Figure 1 shows an adapted flow chart of care resulting from a consensus between the recommendations of the British Society of Gastroenterology (22), the National Institute for Health and Clinical Excellence (NICE) (24) and the American College of Gastroenterology (25).

 

 

Although lifestyle and dietary management (e.g., exercise, fiber intake) have limited efficacy in IBS, generally speaking their safety and general health net benefits seem to justify their inclusion as a first line of management (22). With regard to conventional medical treatment (i.e., pharmacological), several studies and reviews have highlighted the limited efficacy of these approaches in providing adequate relief for IBS patients. Nevertheless, some drugs that are being used recently, such as linaclotide, rifaximine, melatonine or antidepressants, are showing good results (26). Therefore, other approaches such as psychological treatments have been proposed as viable alternatives or compliments to existing models of care (27).

Most forms of psychological therapies studied have been shown to be helpful in reducing symptoms and in improving psychological components of anxiety/depression and health-related quality of life (22,27,28). The success of psychological therapies for IBS global outcomes means that it is being implemented as a standard adjunctive treatment in the United Kingdom. According to current NICE/NHS (24) guidelines, physicians should consider referral for psychological treatment in patients who do not respond to pharmacotherapy for a period of 12 months and develop a continuing symptom profile (described as refractory IBS). Therefore, those patients who do not improve with first line treatments can benefit from psychological interventions, which may reduce pain and other symptoms and also improve quality of life.

The most studied and used forms of psychological treatment for IBS are relaxation training, brief psychodynamic psychotherapy, CBT, hypnotherapy and several forms of self-help. These forms of treatment have been used both in individual and group settings and are thought to be acceptable for patients, especially those who identify psychological factors as triggers for their IBS (29). Table 1 provides a simple overview of the most important psychological therapies in terms of understanding the (psycho)pathology, objectives of therapy, the techniques used and their strengths/weaknesses in an attempt to facilitate their comprehension beyond the psychological field.

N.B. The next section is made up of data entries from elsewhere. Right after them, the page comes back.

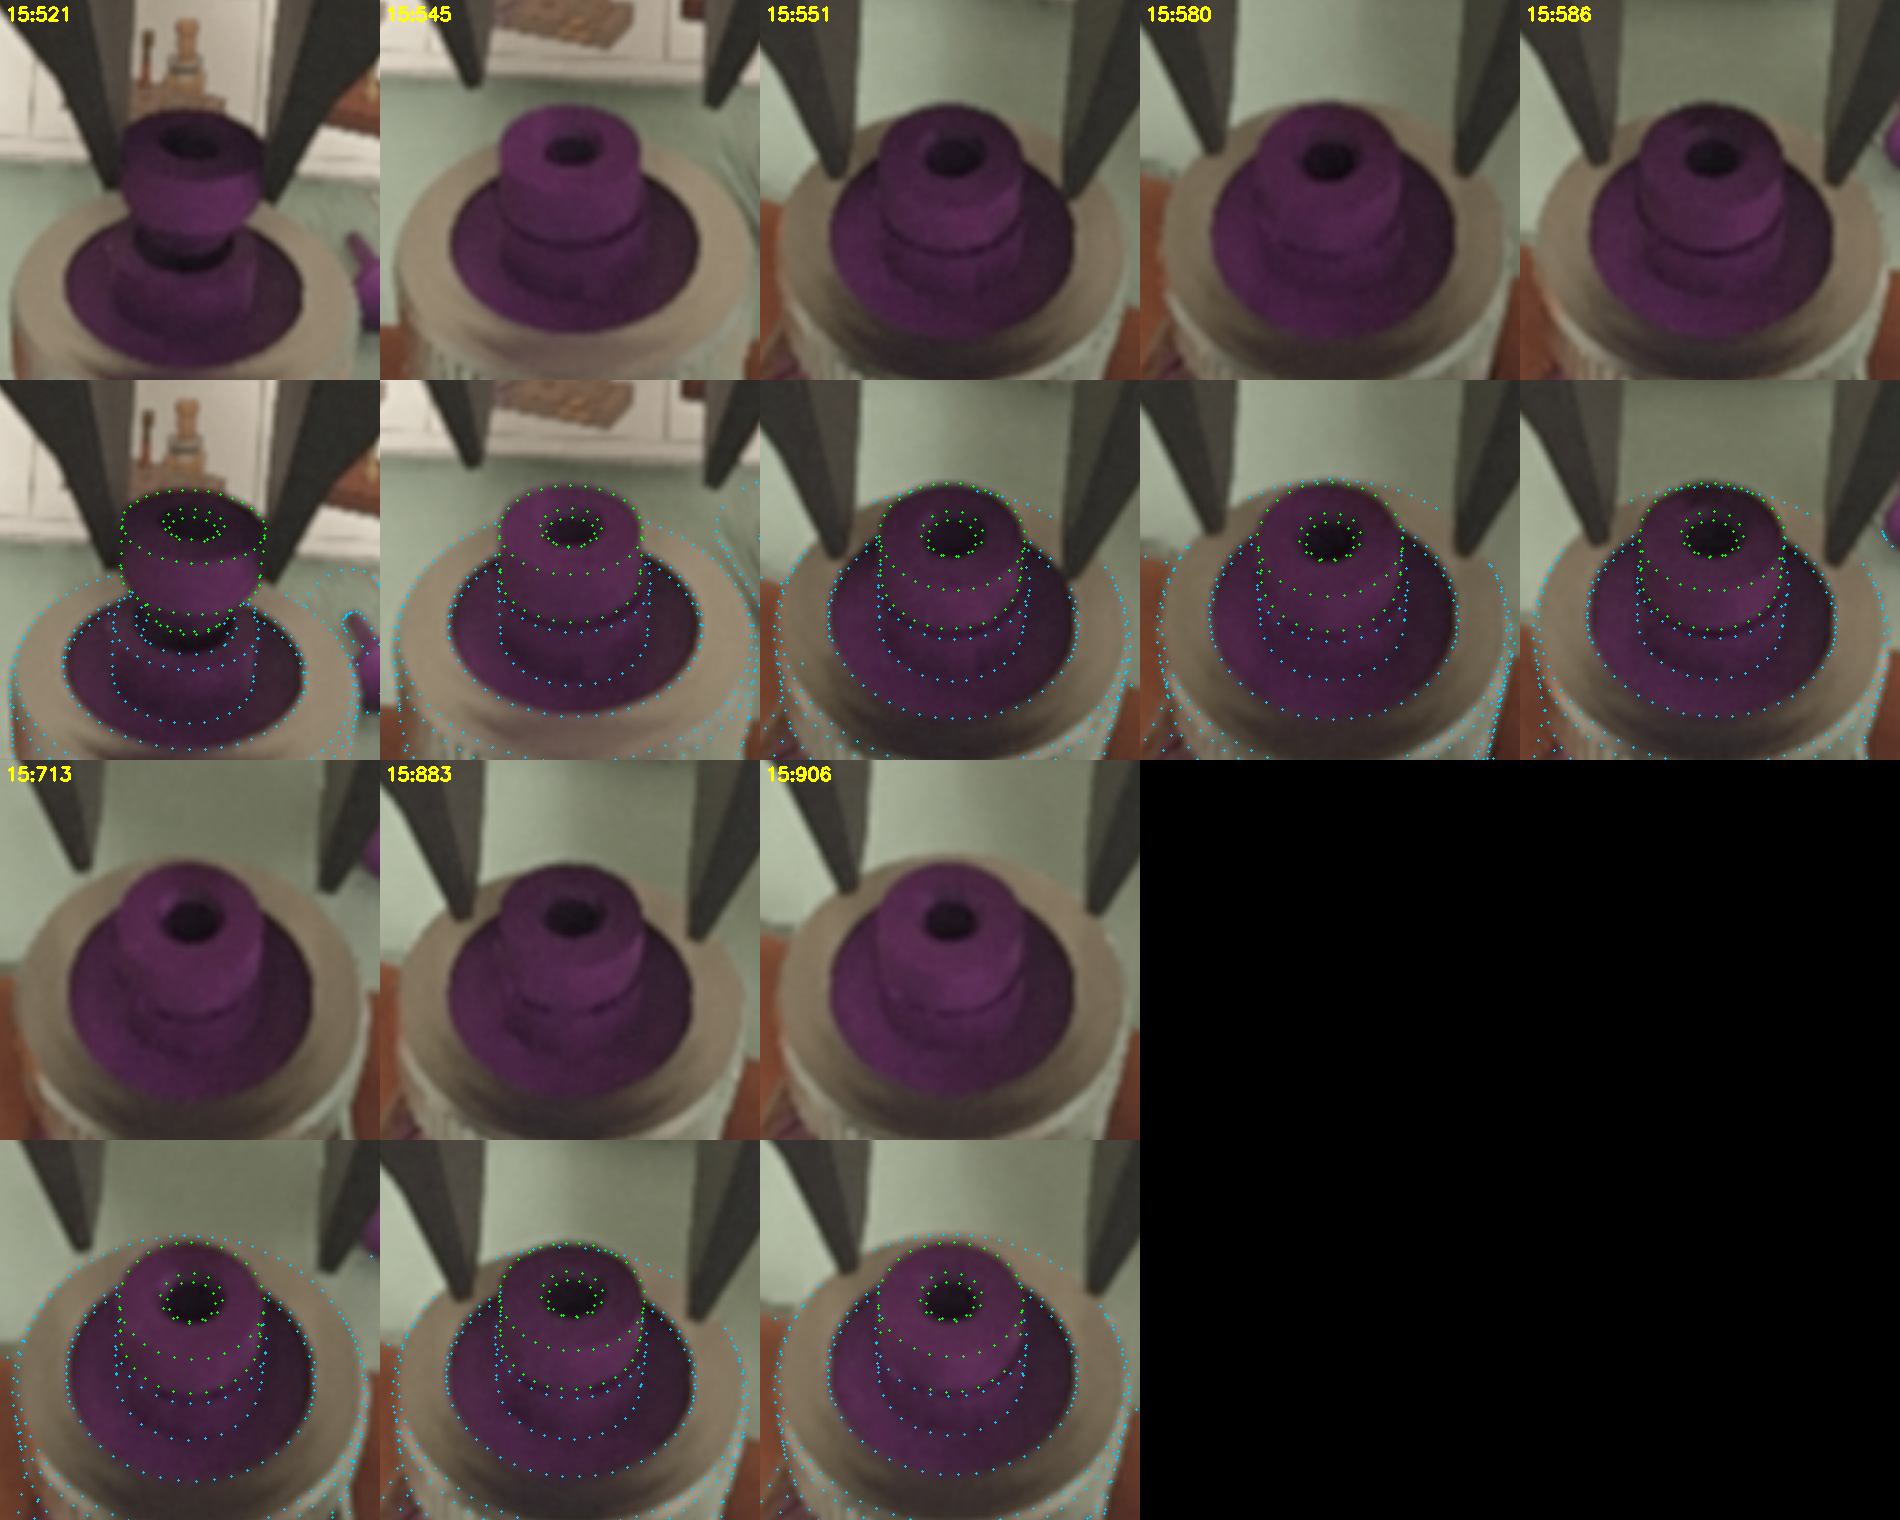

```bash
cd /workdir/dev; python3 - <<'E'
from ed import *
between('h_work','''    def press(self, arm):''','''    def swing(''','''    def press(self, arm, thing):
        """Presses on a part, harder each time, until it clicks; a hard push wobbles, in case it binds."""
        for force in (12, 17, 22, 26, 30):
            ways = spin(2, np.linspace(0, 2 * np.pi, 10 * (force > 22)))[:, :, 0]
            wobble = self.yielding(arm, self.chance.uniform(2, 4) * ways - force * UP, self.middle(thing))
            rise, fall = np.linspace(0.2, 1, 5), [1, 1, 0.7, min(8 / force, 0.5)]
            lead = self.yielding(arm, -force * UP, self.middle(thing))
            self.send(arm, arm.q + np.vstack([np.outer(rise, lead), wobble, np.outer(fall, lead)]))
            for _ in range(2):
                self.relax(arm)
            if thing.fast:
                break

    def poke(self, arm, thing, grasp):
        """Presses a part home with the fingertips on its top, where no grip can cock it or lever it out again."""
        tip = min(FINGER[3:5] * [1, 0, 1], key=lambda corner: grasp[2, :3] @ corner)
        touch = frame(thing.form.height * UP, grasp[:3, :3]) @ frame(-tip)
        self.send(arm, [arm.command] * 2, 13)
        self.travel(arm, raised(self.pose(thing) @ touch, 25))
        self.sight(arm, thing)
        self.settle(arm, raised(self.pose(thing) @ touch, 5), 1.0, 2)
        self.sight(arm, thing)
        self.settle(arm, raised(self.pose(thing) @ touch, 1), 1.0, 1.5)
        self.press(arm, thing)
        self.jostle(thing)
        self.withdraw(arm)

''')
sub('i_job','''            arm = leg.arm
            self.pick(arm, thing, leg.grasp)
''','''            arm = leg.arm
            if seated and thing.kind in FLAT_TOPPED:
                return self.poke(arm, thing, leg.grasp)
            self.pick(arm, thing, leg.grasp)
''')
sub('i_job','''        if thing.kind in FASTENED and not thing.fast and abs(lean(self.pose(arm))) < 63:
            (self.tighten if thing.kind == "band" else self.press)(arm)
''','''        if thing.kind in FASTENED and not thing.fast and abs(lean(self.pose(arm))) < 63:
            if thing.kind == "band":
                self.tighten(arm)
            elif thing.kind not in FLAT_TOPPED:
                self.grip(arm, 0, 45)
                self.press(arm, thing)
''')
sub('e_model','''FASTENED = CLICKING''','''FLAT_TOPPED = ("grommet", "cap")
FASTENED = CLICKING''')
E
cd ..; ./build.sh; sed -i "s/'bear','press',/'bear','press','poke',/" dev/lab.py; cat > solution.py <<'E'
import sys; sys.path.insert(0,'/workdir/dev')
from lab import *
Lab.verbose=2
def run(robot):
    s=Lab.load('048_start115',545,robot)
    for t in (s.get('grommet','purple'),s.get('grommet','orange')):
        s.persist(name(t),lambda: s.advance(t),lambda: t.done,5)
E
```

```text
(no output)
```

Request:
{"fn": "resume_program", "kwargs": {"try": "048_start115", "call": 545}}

So far, CBT is the best studied and has been proposed as the most promising treatment (26,30). However, some studies have challenged the effectiveness of CBT for IBS. In particular, one study concluded that CBT is no more effective than a attention placebo control condition (31) and another demonstrated that the effects seem to wane after six months of follow-up (32). In addition, studies exploring active components of CBT found that cognitive change (one of the key components of CBT) was not associated with any significant changes in outcome (33). A review of mind/body approaches to IBS has therefore suggested that strategies that target mechanisms other than thought content change might be helpful, specifically mindfulness and acceptance-based approaches (29).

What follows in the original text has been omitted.